Let's say I have three messages: A B C

And I run each of these through two different Hashing algorithms: MD5 and SHA1 for this example

MD5(A) = X
MD5(B) = Y
MD5(C) = Y
SHA1(A) = N
SHA1(B) = N
SHA1(C) = M

Notice the MD5 hash of B and C collide. And the SHA hash of A and B collide.

If I simply concatenate the digests, however, the results would be unique:

Combined Digest of A:  XN
Combined Digest of B:  YN
Combined Digest of C:  YM

The underlying principle would be that whatever pair of messages could be found or constructed to form a collision with one hashing algorithm, wouldn't also form a collision with another hashing algorithm.

The combined digest length (for MD5/SHA1) would be 288 bits (128+160) -- but unless I'm missing something, this would be significantly more secure than a single hashing algorithm with a 288-bit digest.

Granted, in the example above I'm using MD5 and SHA1 which are both known to be effectively broken, but I'm hoping an answer exists that applies more conceptually to the premise than simply the choice of algorithms.

i.e., In a situation where collision resistance is critical, wouldn't the combination of SHA2-256 + SHA3-256 concatenated be more secure than a single iteration of SHA2-512, or SHA3-512?

Answer 1

No, concatenating two hashes gives you at least the collision resistance of either but in many practical cases it will give you little more.

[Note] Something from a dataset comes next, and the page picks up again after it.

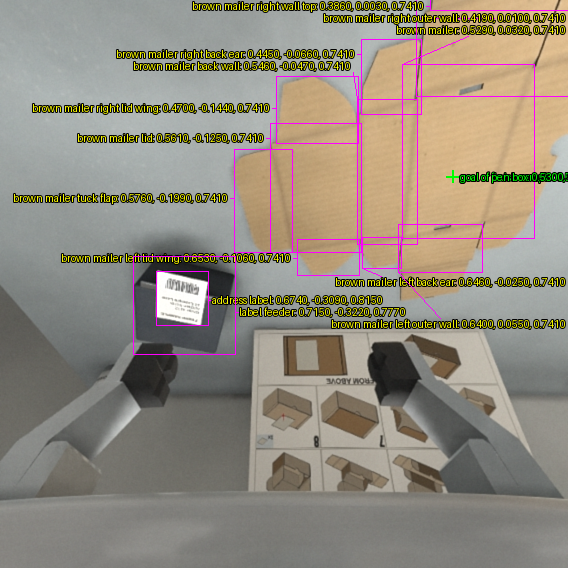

This is especially truely for MD hash functions where we know how to convert collisions into many way multi collisions. We can make 2^64 multi way sha1 collision and expect one will collide also in MD5.

Answer 2

No, concatenating the result of two different hashing algorithms does not defeat all collisions. You've overlooked the case where $\text{MD5}(A)=\text{MD5}(B)=X$ and $\text{SHA1}(A)=\text{SHA1}(B)=N$. In English, that's when a pair of inputs collides for both hash functions.

Furthermore, assuming a hash function's output is truly uniformly distributed for any given set of inputs (this isn't actually true, but for our purposes, it's close enough to true for modern cryptographic has functions), the collision resistance of $\text{HASH}^P_\text{256-bit}(A) +\text{HASH}^Q_\text{256-bit}(A)$ is exactly equal to the collision resistance of $\text{HASH}_\text{512-bit}(A)$.

Again, assuming a uniform distribution, the chance two inputs collide for an N-bit hash is $\left(\frac{1}{2}\right)^N$, or one in two for each bit of output. Assuming the chance that a pair of inputs collides for hash $P$ is independent of the chance of collision of the pair for hash $Q$, the chance a pair collides for both is the product of the chance it collides for each hash individually. Given this, it's clear the chance of collision is identical either way, since $\left(\frac{1}{2}\right)^{256}\cdot\left(\frac{1}{2}\right)^{256}=\left(\frac{1}{2}\right)^{512}$.